Born in Dresden, Ander studied piano at the Dresden Hochschule für Musik Carl Maria von Weber Dresden from 1945 to 1950 and completed a master study with Johannes Schneider-Marfels and Theo Other. During this time, she was already performing as a soloist with the Dresden Philharmonic: She made her stage debut in September 1949 in a concert of young artists with a piece by Richard Strauss. After finishing her studies, Ander went to Berlin where she worked as a piano teacher at the Hanns Eisler Academy of Music from 1951. Among her students were the composers Christian Kozik and Helge Jung.

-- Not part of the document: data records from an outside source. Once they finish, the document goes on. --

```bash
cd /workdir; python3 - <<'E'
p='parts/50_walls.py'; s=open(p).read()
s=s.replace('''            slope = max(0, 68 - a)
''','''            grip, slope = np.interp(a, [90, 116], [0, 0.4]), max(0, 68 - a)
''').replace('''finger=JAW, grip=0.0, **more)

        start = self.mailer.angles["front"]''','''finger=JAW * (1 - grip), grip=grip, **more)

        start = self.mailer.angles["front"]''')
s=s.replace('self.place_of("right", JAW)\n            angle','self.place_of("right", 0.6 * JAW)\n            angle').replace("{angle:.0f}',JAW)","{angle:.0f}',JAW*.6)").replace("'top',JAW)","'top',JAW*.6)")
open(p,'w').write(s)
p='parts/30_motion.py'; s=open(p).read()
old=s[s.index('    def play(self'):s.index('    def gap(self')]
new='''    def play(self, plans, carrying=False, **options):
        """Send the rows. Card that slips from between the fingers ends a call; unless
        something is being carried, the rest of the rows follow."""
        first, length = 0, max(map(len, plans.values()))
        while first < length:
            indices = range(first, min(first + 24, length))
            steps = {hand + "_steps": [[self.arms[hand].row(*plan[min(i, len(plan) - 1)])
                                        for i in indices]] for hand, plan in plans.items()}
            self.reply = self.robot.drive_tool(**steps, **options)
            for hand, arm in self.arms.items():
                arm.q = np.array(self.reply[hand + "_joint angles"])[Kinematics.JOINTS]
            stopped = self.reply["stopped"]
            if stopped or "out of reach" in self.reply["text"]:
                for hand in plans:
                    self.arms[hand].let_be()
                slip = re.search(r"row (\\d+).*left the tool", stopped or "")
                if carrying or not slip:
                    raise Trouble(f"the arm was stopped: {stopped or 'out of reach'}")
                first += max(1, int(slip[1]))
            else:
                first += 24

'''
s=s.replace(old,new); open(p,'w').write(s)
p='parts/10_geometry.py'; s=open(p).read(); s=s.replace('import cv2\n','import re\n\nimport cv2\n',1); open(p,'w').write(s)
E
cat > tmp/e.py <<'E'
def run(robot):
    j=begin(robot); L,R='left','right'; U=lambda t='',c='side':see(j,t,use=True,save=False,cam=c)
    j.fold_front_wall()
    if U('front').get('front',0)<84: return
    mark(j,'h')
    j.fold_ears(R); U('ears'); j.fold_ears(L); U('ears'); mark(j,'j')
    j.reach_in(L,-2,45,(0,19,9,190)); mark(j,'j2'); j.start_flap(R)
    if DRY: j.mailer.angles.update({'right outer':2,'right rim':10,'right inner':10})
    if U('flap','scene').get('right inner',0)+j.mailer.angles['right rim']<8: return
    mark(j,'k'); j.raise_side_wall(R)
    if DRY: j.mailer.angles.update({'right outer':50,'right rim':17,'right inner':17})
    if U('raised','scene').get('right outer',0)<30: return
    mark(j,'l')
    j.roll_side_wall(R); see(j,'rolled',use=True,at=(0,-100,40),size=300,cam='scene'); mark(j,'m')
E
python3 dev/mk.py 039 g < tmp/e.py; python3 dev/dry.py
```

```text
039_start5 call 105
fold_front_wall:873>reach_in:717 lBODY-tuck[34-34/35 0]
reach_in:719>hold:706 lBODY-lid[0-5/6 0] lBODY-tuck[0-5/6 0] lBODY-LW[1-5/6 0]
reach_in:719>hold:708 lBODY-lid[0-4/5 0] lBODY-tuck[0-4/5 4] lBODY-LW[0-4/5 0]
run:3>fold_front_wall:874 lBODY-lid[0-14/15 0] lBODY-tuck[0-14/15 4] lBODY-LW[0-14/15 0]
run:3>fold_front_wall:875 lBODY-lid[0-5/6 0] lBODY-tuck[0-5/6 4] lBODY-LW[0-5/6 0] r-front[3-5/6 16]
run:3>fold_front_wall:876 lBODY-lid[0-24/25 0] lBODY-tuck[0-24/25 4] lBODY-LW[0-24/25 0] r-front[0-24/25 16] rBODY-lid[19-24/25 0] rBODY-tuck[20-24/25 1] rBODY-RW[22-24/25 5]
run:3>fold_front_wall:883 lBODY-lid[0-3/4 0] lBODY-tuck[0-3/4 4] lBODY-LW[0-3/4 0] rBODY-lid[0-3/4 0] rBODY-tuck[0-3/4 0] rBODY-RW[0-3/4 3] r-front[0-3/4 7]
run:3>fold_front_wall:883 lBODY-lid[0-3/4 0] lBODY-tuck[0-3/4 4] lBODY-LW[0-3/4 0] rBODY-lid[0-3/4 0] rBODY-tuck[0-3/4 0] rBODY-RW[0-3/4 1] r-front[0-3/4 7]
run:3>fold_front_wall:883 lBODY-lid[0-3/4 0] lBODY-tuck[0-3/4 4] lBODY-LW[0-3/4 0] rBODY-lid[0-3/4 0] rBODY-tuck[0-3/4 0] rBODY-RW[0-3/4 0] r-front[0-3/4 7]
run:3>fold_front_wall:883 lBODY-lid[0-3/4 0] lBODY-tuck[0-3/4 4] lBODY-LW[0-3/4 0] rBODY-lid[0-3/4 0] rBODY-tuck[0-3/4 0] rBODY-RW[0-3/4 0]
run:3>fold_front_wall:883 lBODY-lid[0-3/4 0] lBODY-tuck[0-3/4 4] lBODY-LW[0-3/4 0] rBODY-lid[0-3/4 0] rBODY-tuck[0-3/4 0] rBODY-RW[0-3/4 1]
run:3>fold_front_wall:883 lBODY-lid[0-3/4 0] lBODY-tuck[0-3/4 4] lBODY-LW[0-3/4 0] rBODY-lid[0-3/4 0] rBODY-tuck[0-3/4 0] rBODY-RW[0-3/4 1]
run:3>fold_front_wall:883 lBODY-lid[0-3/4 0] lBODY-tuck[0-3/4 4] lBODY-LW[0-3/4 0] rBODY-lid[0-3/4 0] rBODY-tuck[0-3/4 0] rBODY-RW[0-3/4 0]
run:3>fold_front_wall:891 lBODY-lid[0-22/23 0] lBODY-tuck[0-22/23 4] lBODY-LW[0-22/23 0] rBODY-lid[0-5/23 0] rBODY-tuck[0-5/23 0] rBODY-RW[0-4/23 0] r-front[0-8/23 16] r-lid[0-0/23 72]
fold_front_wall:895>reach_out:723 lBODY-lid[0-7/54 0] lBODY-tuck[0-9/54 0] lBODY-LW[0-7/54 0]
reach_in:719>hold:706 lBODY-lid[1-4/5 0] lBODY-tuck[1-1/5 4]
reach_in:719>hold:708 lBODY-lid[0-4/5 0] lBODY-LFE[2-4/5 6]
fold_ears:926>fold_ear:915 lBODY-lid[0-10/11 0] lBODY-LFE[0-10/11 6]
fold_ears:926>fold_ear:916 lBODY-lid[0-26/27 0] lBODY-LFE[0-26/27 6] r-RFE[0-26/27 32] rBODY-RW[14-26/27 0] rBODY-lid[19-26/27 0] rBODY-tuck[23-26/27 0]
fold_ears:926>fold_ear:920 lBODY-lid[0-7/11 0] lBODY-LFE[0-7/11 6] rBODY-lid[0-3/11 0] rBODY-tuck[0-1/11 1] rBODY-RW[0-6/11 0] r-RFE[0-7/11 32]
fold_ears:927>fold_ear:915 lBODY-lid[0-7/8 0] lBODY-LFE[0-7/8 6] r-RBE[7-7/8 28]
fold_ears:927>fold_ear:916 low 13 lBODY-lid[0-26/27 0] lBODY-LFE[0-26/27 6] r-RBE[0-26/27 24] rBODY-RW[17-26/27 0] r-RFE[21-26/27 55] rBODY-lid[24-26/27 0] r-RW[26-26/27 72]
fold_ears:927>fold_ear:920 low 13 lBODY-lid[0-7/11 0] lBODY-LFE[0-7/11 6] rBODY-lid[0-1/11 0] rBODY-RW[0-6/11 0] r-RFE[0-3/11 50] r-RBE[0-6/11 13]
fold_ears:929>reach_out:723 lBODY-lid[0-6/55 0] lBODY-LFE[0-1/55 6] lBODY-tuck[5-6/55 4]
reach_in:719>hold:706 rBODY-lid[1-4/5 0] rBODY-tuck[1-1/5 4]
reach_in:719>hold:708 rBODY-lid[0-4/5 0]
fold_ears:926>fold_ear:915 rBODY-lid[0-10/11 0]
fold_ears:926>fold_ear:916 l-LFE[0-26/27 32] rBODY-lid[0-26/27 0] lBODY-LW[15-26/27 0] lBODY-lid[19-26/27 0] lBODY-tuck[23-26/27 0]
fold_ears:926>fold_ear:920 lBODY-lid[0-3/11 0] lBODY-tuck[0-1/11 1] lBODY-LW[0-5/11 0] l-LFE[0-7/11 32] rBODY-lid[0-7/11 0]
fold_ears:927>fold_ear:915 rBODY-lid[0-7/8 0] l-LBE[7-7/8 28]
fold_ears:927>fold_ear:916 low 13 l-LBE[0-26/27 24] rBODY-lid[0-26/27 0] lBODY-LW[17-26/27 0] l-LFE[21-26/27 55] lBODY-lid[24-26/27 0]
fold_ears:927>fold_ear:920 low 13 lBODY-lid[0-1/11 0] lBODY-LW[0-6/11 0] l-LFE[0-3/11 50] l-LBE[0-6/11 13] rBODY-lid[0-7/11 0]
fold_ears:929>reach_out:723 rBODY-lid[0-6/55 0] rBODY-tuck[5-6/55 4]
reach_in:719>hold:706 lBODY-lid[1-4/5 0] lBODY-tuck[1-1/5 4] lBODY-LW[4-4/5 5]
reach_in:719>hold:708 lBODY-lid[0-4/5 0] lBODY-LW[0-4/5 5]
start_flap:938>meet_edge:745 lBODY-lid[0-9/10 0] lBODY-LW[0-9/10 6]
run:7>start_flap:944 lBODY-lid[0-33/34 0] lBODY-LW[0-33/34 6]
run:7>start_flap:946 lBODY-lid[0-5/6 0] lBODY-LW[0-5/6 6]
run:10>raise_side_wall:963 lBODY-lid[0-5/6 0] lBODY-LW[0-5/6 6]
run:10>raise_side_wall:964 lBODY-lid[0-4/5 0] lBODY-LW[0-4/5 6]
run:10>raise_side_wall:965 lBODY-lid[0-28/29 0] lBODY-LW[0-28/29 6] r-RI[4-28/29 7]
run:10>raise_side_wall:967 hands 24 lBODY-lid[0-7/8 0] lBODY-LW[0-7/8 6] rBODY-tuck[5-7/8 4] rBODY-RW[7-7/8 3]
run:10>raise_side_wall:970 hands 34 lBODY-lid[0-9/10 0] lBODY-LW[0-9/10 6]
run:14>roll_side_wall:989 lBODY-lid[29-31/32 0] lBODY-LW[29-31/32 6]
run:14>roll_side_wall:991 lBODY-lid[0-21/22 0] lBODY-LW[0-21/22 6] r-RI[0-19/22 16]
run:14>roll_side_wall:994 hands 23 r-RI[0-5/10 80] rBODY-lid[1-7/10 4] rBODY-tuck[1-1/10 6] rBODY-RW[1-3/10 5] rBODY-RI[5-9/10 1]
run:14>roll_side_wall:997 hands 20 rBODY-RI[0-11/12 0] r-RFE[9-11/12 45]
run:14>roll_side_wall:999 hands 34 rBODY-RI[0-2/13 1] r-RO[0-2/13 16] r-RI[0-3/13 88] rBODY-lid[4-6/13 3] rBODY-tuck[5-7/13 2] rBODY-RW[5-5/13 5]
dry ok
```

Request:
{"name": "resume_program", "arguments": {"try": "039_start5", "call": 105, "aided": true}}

Ander returned to Dresden in 1963 and became a lecturer for piano at the Hochschule für Musik Carl Maria von Weber Dresden. She was appointed professor in 1972 and finished her teaching position in 1989. During her time at the Dresden University of Music, she "decisively shaped the profile of the piano department". Among her students were the pianist Damian Zydek, Detlef Kaiser and Christine Nauck. After her retirement, Ander continued to work as an honorary lecturer at the music academies of Berlin and Dresden.

Ander performed in 36 concerts with the Dresden Philharmonic until 1990 and also worked with the Staatskapelle Dresden from 1950. Guest performances took her as far as Asia. She regularly performed with her husband Rudolf Dunckel with four-handed piano pieces and works for two pianos. After Dunckel's death in 1995, she accompanied opera singer Theo Adam, who had previously worked with her husband, on the piano. Other artists with whom Ander worked included violinist Reinhard Ulbricht and cellist Clemens Dillner. Ander was particularly interested in chamber music and recorded several disks of chamber music pieces. She also recorded numerous piano pieces by contemporary composers from the GDR in world premieres, including works by Otto Reinhold, Johannes Paul Thilman, Ruth Zechlin and Max Butting, Hugo Raithel. In 1990, Ander gave her farewell concert in Dresden under the conduct of Jörg-Peter Weigle.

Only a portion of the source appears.